Poniéndose las botas. Así, dándole al diente, y sin soltar un céntimo, pasaron ayer buena parte de la mañana los alumnos del campus de Ferrol . Mientras en la puerta del comedor universitario un encerado intentaba atraer a los estudiantes con un menú que incluía espaguetis a la carbonara y otras exquisiteces, justo enfrente tres típicas abuelas gallegas se ocuparon de hacerle la competencia repartiendo tortillas gratis a diestro y siniestro. Una, dos, tres, cuatro, cinco... ¡Y así hasta trescientas! ¿Que por qué se les dio por ahí?, se preguntarán ustedes. Pues porque Marisa , Antonia y María -que así es como se llaman estas tres «avoíñas» que ayer se dejaron caer por el campus- forman parte del llamado Escuadrón Come Neniño de la campaña Vivamos coma galegos de Gadis, y cuya misión consiste, por si no lo saben, en recorrerse todos los campus de Galicia para que « ninjún universitario pase fame», según me explicaron ayer las tres. Las abuelas ya visitaron las escuelas y facultades de A Coruña, Santiago y Lugo; ayer estuvieron en Ferrol; y próximamente pondrán rumbo a Ourense y Pontevedra.
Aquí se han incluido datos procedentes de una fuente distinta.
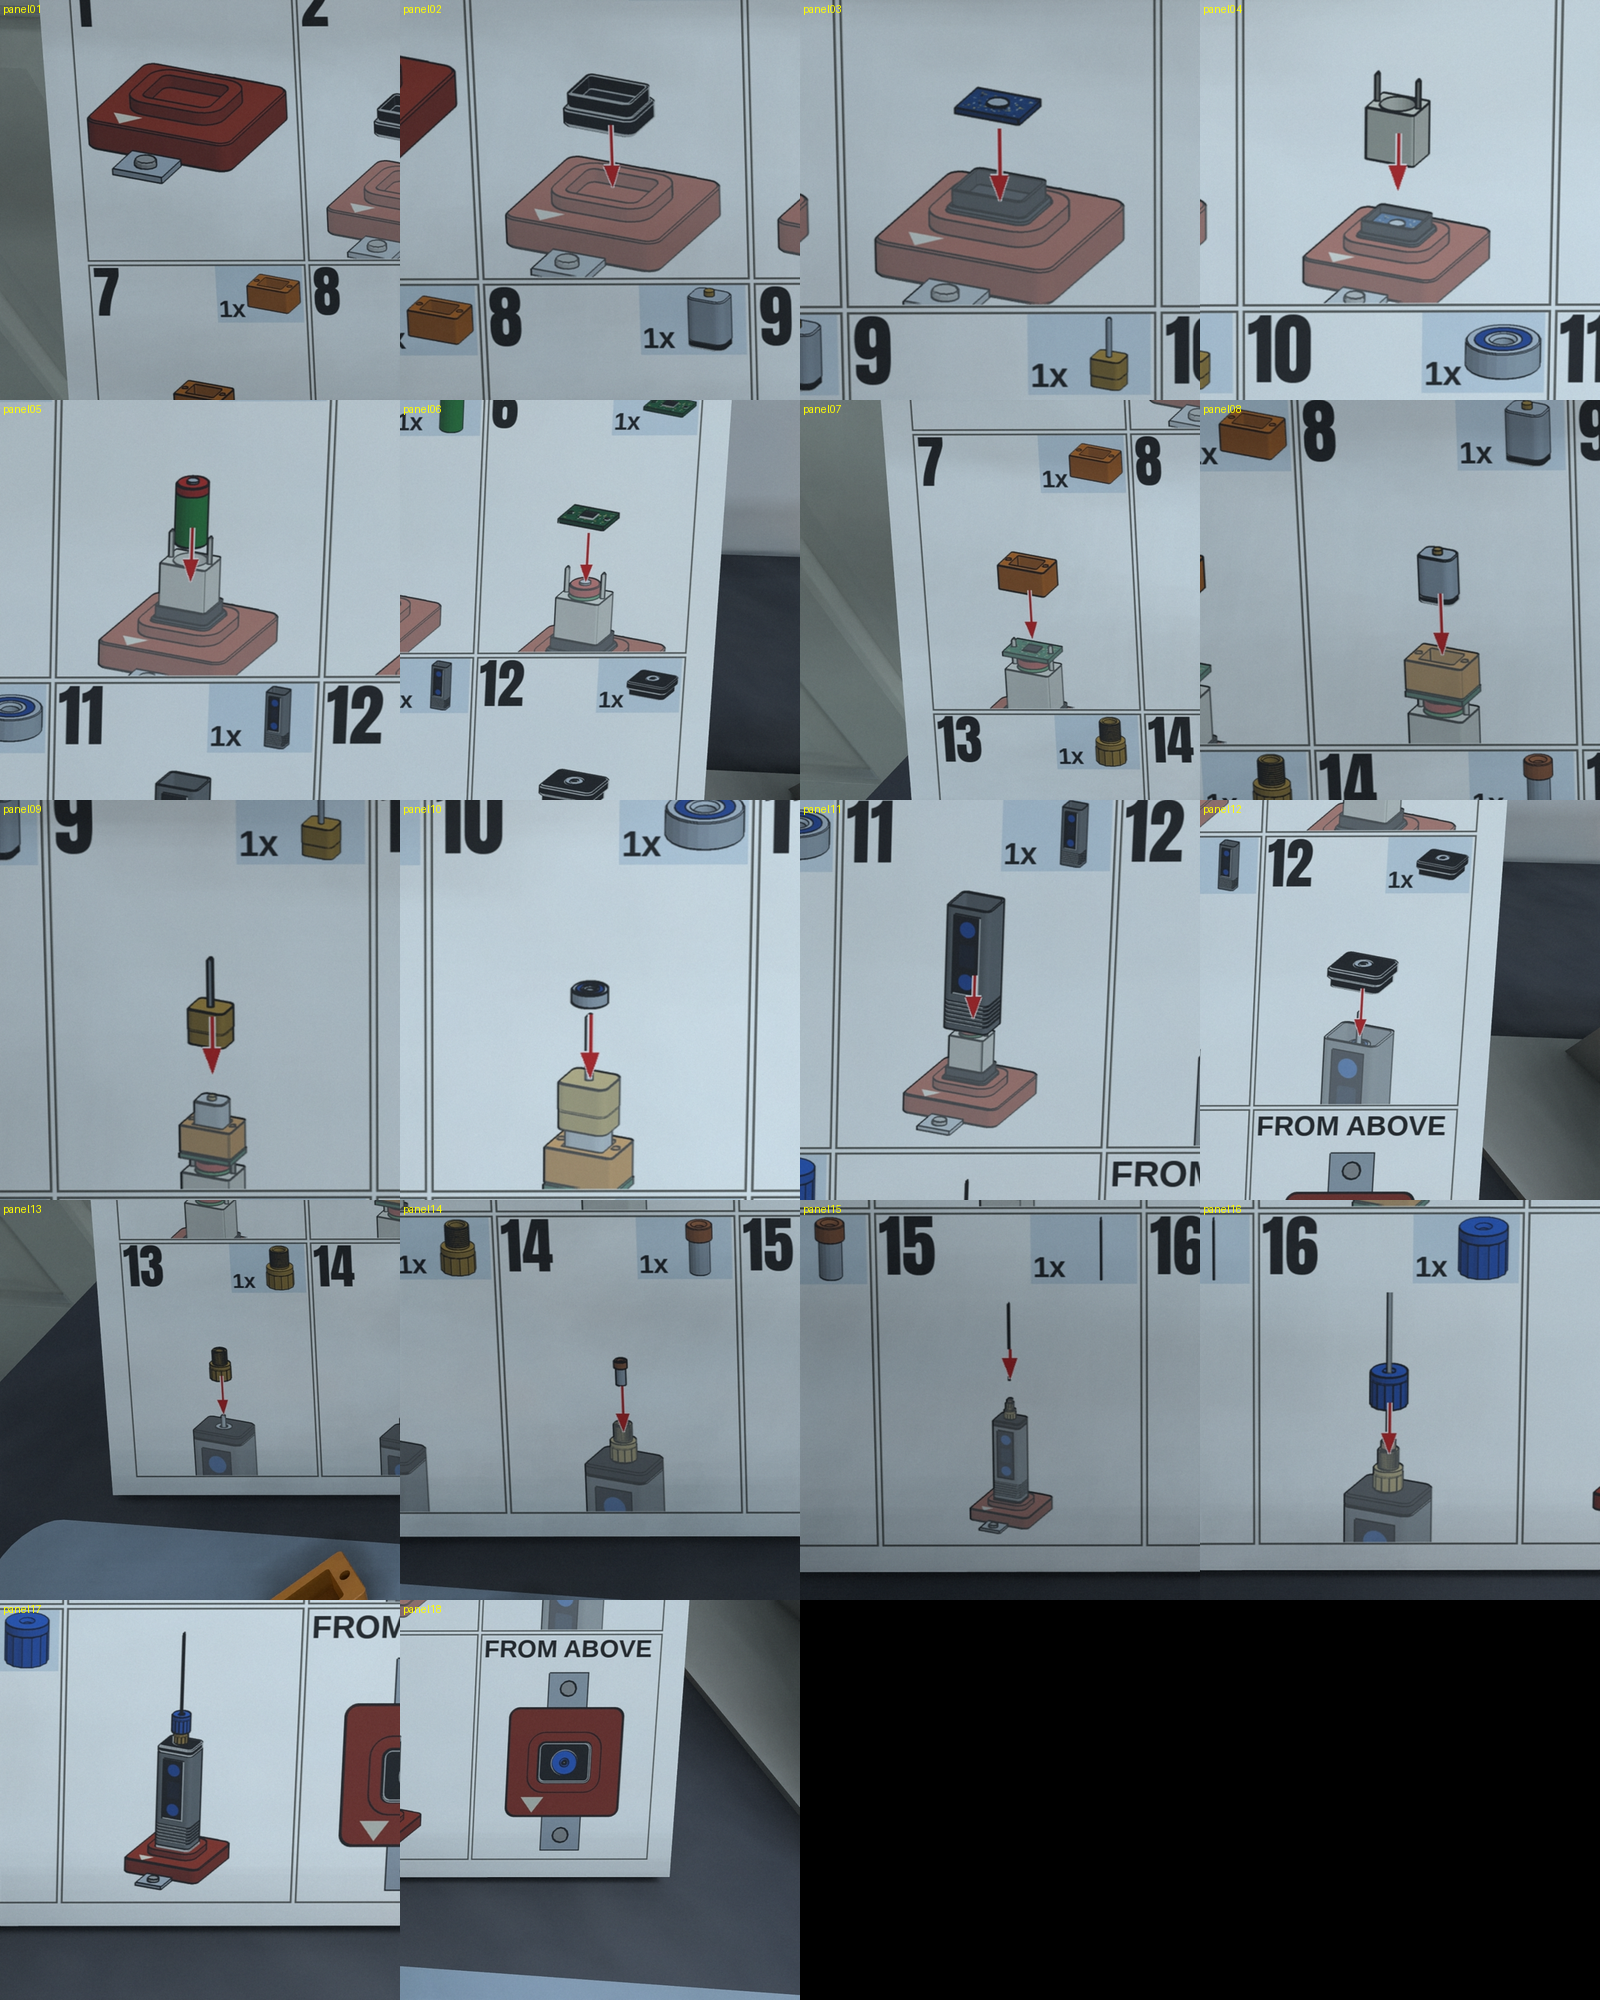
«Come, neniño, come, que se non o fas che van caer os pantalóns». Fue lo que le soltó ayer tan campante, y a voz en grito, una de las tres abueliñas a un estudiante cuando fue a por su táper de tortilla. Y es que a estas tres mujeres no hay quien las gane a desparpajo. Tienen tablas y eso se les nota en la puesta en escena. Porque Antonia, Marisa y María forman parte del grupo de teatro A Retranca de Arteixo , y ayer, como buenas actrices que son, se metieron de lleno en su papel de abuelas entrañables, retranqueiras y preocupadas por que los nietos se alimenten bien. Desde el «come, neniño, come, que estás moi deljado » hasta el «aliméntate con produtos naturais e non comas porcalladas», las tres abuelas no dejaron de animar a los estudiantes a que cataran las tortillas, que fueron preparadas, todo hay que decirlo, por la empresa de cátering Ricosme de A Coruña. Su gerente, Manolo Mejuto , que ayer también estuvo en el campus, me explicó que las tortillas se prepararon exclusivamente con productos naturales. «No llevan más que patatas, huevo pausterizado, porque así lo exige la normativa, sal y aceite». Vamos, lo que se dice una tortilla de toda la vida.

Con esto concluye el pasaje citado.